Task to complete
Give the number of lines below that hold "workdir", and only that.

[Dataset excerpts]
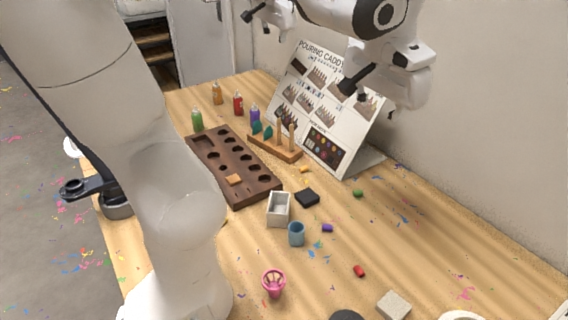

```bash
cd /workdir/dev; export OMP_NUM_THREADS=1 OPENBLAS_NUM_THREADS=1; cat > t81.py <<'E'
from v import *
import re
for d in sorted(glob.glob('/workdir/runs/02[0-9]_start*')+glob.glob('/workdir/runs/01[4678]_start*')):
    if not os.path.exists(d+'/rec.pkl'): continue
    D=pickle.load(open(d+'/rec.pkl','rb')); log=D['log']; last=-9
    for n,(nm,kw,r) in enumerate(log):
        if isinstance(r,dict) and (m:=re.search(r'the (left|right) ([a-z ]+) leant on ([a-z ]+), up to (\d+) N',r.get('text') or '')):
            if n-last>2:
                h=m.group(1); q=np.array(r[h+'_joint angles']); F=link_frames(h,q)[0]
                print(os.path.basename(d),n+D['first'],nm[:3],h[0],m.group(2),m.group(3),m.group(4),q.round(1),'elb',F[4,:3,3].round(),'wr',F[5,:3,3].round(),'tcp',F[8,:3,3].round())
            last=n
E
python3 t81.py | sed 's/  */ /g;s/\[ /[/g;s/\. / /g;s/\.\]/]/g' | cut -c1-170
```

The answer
2